Biblical References and the meaning of “Myrtle”

Esther 2:7—Zechariah 1:8, 1:11—Nehemiah 8:15—Isaiah 41:19, 55:13

“Fruit trees of all kinds will grow on both banks of the river. Their leaves will not wither, nor will their fruit fail. Every month they will bear, because the water from the sanctuary flows to them. Their fruit will serve for food and their leaves for healing.” —Ezekiel 47:12

When I first heard the name Myrtle my mind instantly began drawing a mental image of an elderly woman: gray hair, wrinkled skin, slightly humped back, and you better believe with a name like Myrtle her attitude lacked something to be desired and small children were afraid of her. Let me just say that my mental image has totally changed. After digging in to the Bible and pulling reference after reference to the “Myrtle tree, or just Myrtle” I can now say that Myrtle is unlike anything I had imagined. She is kind, soft and gentle, she has an unshakeable faith in The Lord, and when you lean in to hug her she has a pleasant floral aroma. Instead of children fearing her they rush to her for the sweet treats that she carries in her pockets. I don’t know what you had pictured when you heard the name Myrtle, if it was similar to my first uneducated image or more of my biblical image, but lets take a trip through some verses in the Bible and dig a little deeper in to the word and show you how my image was changed.

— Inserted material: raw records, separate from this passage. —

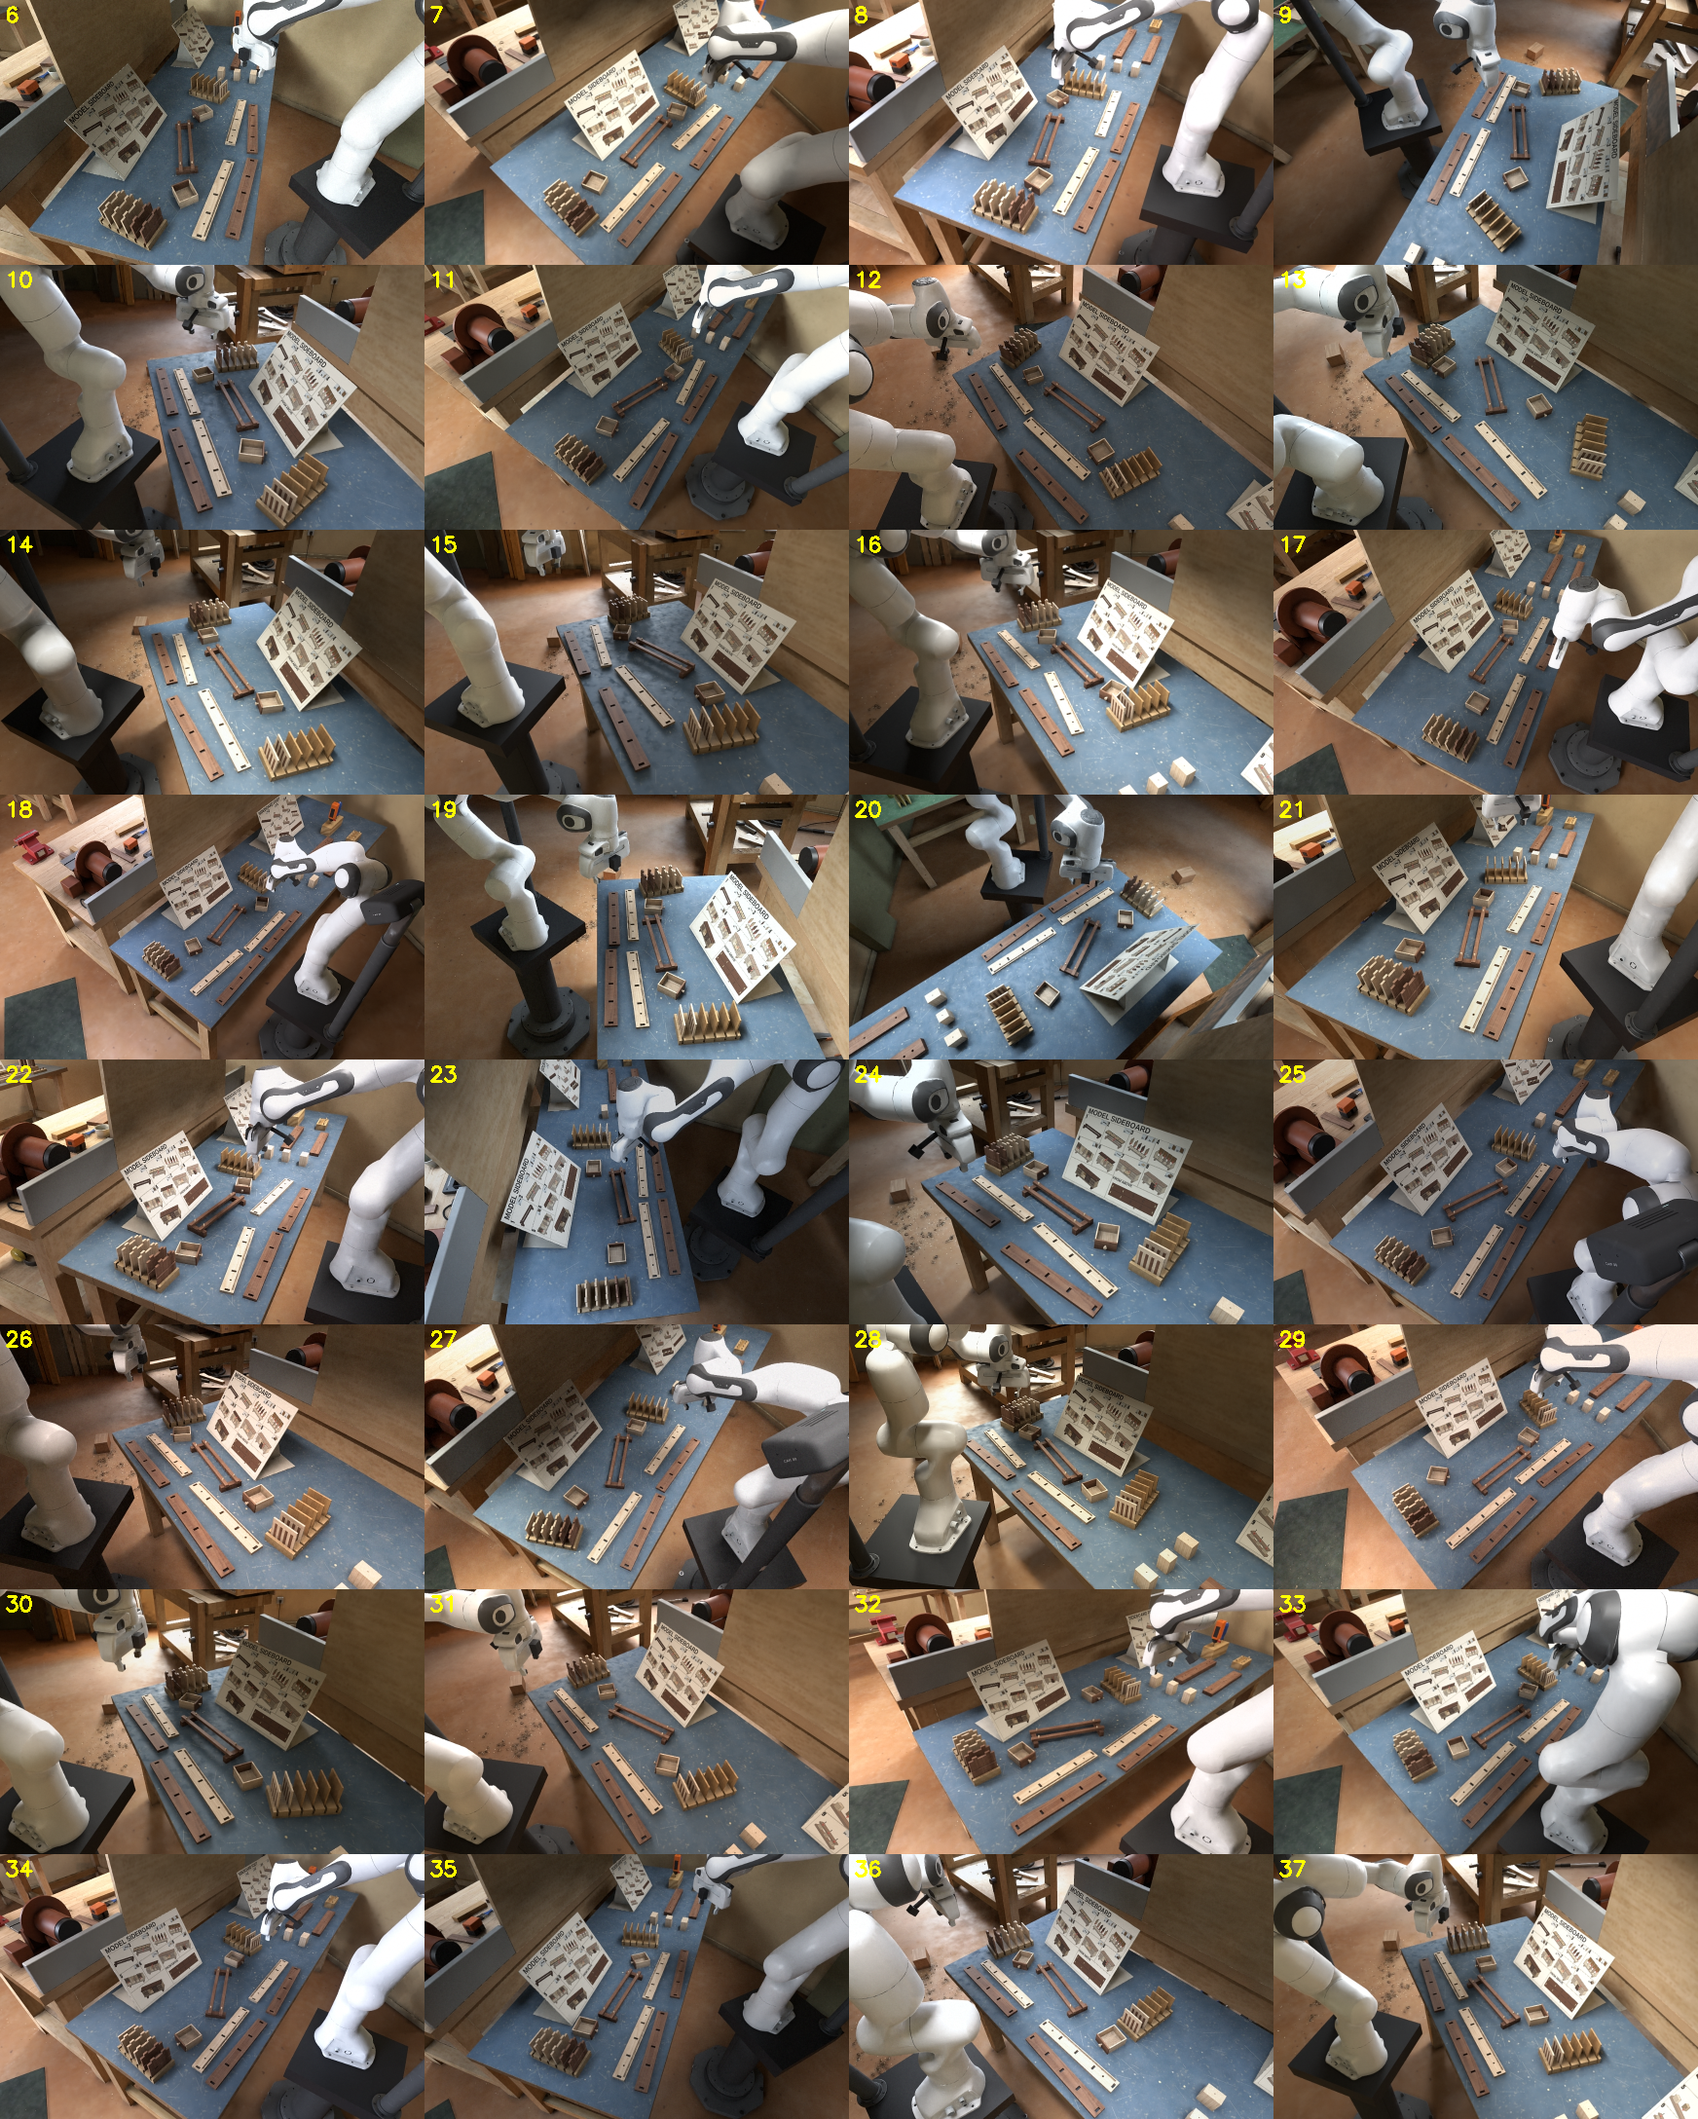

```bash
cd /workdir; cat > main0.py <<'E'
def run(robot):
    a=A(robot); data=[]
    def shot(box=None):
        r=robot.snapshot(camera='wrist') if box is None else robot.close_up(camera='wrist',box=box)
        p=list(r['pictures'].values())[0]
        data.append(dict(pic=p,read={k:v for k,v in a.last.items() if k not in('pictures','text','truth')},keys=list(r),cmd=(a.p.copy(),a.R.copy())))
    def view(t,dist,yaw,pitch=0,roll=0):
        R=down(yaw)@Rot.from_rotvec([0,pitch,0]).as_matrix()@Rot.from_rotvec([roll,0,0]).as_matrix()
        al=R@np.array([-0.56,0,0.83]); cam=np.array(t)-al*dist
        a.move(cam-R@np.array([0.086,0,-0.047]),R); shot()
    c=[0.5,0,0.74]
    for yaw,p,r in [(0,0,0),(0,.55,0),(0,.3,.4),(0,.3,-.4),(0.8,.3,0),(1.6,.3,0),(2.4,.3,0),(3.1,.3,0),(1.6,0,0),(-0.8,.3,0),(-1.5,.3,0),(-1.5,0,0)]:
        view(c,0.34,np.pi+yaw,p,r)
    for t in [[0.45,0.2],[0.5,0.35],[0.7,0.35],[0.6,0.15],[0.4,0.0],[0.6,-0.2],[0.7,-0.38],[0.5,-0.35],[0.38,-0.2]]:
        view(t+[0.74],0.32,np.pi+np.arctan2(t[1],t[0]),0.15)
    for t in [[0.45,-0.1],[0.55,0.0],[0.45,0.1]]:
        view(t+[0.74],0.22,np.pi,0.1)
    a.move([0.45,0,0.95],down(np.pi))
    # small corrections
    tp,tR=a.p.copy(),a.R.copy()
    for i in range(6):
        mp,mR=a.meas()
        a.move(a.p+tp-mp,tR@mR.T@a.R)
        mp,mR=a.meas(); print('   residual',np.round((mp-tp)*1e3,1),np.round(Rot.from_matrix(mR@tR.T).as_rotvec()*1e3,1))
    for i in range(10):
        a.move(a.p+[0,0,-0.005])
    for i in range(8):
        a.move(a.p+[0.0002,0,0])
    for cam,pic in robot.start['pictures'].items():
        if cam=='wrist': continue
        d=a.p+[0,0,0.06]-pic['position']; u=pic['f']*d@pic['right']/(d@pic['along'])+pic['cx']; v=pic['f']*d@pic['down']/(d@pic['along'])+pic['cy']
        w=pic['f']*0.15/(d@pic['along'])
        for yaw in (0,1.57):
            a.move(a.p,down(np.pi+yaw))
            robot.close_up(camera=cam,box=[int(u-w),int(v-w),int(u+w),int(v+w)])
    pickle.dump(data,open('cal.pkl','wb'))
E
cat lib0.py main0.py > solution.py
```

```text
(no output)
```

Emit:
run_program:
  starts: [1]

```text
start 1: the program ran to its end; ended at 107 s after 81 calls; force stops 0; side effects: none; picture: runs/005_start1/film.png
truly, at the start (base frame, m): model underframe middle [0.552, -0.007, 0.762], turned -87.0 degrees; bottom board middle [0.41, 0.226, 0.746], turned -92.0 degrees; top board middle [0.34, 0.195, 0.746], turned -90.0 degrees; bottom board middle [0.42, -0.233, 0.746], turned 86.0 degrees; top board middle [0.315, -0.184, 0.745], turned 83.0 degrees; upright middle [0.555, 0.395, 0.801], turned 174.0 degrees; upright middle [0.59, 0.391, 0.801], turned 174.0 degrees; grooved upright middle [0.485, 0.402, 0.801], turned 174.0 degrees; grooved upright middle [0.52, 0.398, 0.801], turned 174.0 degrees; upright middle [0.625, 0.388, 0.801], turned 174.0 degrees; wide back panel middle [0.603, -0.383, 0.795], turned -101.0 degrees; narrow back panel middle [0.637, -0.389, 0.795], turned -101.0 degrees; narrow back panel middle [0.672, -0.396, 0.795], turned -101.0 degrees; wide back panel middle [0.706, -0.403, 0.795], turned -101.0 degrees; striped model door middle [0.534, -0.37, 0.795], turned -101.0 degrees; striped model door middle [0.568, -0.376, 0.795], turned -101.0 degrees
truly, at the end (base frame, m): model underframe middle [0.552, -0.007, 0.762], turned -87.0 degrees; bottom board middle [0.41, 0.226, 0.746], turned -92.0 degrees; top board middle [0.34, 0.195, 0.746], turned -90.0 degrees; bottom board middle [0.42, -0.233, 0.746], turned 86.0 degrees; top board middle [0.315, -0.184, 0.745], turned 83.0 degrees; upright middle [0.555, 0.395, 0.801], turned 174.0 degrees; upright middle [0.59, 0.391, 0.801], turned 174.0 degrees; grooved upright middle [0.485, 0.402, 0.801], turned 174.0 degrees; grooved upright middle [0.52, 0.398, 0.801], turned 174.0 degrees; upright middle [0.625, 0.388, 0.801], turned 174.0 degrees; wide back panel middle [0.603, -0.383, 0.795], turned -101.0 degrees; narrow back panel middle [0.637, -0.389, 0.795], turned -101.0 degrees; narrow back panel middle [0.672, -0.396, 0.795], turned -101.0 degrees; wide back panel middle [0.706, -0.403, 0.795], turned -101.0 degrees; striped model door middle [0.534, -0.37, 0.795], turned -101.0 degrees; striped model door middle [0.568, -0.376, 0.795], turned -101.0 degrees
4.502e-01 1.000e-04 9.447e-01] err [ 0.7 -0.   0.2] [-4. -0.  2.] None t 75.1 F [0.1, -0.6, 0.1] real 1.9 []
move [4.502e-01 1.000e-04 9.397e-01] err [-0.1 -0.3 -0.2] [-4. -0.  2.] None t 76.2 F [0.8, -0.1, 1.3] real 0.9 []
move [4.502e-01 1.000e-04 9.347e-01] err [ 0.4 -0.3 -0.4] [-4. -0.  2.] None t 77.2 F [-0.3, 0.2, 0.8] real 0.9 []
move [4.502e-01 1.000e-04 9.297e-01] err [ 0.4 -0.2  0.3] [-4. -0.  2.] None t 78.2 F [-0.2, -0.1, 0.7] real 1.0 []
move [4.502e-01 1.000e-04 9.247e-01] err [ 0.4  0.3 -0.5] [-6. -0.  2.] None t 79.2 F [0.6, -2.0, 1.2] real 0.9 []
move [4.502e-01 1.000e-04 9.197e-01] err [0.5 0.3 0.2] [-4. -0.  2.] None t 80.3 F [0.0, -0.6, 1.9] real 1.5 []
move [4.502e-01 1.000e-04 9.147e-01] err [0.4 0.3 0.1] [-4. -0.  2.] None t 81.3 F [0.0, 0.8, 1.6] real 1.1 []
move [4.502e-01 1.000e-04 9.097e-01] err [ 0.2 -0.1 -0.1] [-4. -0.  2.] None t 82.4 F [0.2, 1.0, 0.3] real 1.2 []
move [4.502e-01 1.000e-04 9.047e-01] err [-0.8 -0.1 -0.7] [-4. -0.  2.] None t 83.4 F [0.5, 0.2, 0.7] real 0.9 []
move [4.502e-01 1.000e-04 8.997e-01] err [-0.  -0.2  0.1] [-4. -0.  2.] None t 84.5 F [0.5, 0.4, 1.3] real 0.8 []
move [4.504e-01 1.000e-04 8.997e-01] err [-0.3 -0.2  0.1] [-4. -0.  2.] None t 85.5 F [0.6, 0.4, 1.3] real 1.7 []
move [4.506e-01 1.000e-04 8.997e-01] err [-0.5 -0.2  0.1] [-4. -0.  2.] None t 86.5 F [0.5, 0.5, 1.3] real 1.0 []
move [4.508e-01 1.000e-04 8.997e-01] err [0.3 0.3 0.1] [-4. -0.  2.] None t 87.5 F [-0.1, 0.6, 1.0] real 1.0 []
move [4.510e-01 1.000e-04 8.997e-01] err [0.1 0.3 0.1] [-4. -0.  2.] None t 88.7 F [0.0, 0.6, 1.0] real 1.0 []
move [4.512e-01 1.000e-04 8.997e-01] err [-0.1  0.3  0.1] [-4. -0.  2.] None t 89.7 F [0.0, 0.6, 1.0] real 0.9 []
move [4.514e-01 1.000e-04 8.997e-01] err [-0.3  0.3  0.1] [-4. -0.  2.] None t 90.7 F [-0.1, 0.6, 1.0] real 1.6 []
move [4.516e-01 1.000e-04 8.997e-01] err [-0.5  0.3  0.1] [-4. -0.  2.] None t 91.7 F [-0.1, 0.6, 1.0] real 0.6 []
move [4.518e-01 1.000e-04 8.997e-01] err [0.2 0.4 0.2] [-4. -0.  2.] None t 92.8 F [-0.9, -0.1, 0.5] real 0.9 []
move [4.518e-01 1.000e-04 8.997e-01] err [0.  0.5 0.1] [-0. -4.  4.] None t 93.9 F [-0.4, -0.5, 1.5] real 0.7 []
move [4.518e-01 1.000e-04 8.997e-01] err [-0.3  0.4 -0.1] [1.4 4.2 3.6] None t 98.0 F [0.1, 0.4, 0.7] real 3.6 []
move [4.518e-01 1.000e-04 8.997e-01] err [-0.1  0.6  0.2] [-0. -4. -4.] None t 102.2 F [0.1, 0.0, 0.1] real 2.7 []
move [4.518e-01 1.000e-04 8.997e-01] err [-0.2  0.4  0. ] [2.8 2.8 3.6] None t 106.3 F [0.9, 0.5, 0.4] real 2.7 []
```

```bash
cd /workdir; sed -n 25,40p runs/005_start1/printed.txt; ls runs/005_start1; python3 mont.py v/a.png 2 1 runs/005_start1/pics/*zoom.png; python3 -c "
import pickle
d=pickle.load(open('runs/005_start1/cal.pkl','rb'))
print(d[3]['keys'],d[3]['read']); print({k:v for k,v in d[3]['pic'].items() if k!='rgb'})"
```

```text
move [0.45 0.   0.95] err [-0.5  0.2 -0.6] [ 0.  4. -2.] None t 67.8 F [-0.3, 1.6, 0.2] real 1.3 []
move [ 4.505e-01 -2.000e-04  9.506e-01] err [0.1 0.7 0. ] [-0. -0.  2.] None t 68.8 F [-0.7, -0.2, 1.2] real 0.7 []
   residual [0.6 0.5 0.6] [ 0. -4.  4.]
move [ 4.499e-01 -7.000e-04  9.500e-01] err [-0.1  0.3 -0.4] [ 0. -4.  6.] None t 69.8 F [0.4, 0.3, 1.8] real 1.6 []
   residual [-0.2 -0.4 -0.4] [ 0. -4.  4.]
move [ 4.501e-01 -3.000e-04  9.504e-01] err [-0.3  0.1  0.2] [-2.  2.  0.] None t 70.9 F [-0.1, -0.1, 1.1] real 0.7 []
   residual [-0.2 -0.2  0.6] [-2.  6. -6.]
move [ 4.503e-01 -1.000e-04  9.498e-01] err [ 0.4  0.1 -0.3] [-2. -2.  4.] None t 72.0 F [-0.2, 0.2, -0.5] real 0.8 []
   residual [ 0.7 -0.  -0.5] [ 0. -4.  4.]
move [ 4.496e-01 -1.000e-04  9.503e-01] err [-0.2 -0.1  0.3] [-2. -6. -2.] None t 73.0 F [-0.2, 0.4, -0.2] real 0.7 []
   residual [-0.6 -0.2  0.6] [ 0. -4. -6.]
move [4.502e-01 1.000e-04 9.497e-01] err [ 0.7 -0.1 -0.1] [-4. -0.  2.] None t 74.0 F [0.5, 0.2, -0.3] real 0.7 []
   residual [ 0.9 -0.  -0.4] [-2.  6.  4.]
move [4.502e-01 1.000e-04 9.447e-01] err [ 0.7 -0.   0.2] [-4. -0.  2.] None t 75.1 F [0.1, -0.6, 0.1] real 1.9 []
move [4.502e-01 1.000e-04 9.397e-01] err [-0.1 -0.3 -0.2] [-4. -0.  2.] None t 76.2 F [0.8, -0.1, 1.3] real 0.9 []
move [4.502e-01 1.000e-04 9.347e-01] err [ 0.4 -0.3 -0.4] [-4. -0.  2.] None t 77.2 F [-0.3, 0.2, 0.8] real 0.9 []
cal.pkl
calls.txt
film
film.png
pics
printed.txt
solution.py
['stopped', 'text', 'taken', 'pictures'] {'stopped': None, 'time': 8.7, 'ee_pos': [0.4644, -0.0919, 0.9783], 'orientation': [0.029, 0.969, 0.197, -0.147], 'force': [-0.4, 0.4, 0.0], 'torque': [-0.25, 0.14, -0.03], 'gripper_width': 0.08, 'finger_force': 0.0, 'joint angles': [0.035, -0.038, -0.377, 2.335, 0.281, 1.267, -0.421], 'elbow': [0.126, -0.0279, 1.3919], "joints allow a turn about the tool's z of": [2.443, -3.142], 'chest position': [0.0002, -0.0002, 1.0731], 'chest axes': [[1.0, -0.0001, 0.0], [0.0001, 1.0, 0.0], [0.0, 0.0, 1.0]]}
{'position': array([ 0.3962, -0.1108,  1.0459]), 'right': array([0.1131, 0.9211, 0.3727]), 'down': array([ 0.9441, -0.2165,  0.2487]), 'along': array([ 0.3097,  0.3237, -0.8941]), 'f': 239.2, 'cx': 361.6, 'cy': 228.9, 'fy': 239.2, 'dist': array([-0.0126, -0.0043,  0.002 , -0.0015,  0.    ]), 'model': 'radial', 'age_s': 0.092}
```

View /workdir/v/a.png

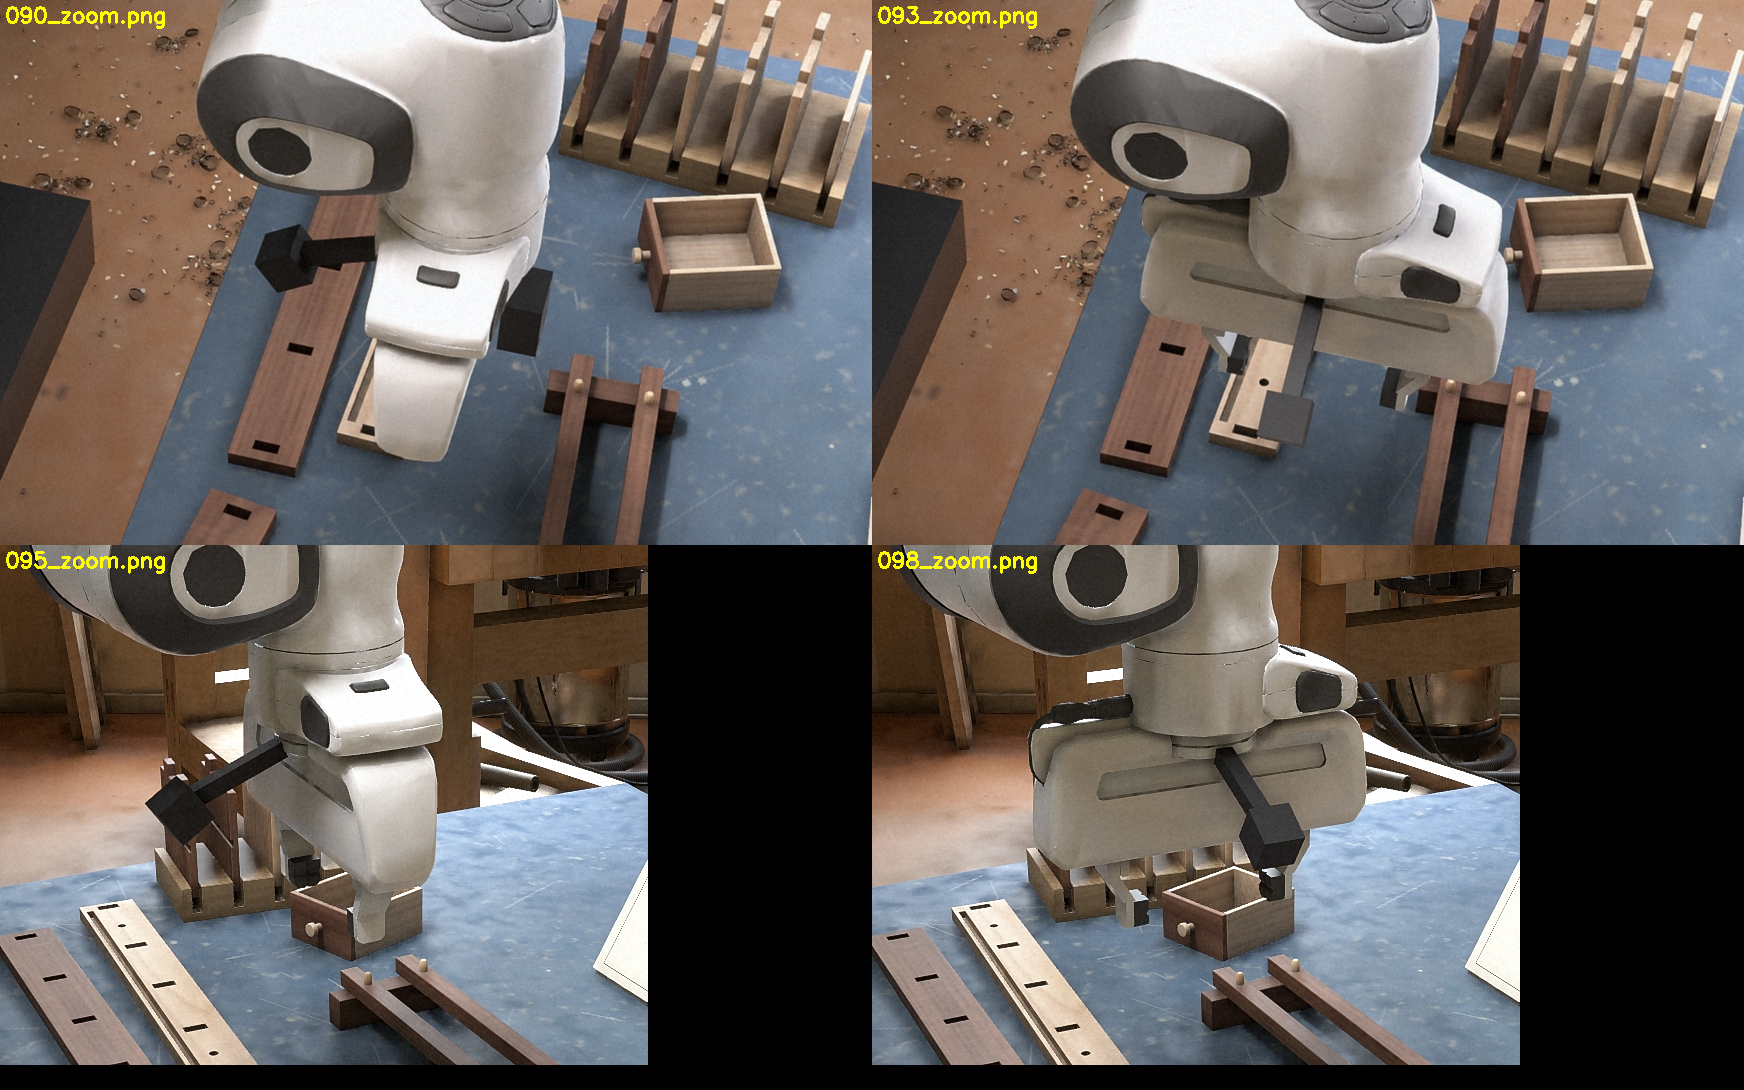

It all starts with Esther. When reading the story of Esther you will not see the mention of myrtle. But, after some research I discovered that “Hadassah” in Hewbrew means Myrtle. The Hebrew word Hadas means Myrtle Tree, the ending “sah” makes it feminine leaving us with the name Hadassah. The myrtle tree is know to have a pleasant fragrance and Rabbi Edels stated that “man is like a tree of the field” therefore the righteous are called myrtles, likened to a good tree with a pleasant smell. Esther was called Hadassah because the righteous are called myrtles. Like in Zechariah 1:8, “And he was standing around the myrtles” in one bible commentary it is thought that the myrtles are referring to the prophets Hananiah, Mishael, and Azariah (which are actually Shadrach, Meshach, and Abednego) using their given names at circumcision which all had meaning that represented The Lord. Those three prophets were righteous and so referred to as myrtles. It is also stated that myrtles have a sweet smell and a bitter taste, so too Esther was good and listened (“sweet”) to the righteous Mordechai, and was adverse (“bitter”) to the wicked Haman. The name Esther in Hebrew is derived from “Hester” meaning hiddenness. Esther was referred to by both names, Hadassah and Esther—Opposites. Calling her by both names represents the self-sacrifice she displayed in order to save the Jewish Nation. A righteous woman, brought Godliness down to the physical world, where Godliness is concealed.

In Nehemiah chapter eight verse fifteen Ezra is reading from The Book of the Law of Moses, which the Lord had commanded for Israel. “and that they should proclaim this word and spread it throughout their towns and in Jerusalem: “Go out into the hill country and bring back branches from olive and wild olive trees, and from myrtles, palms and shade trees, to make booths—as it is written.” Now that we have the meaning of myrtle, “righteous”, when we read that verse we know that they were commanded to bring back righteous branches for to build their booths. They were commanded to build these booths and live in them for the seven days during the seventh month to celebrate the feast of booths. “You shall dwell in booths for seven days … that your generations may know that I made the people of Israel dwell in booths when I brought them out of the land of Egypt: I am the Lord your God” Leviticus 23:42-43. And on the eighth day was a solemn assembly. So when the law was written in Leviticus they were commanded to bring back righteous branches (myrtle among others) to build their booths. Lets look in to the Feast of Booths for a minute. The Feast of Booths is one of the most joyous feasts that was part of the old covenant worship. This festival was the last of the fall festivals and was in time for the harvest of the grapes and olives, which made for a grand celebration. They took time at this festival to thank the Lord for his provision and to remember the journey from Egypt to Canaan. God’s provision leads me to my final reference.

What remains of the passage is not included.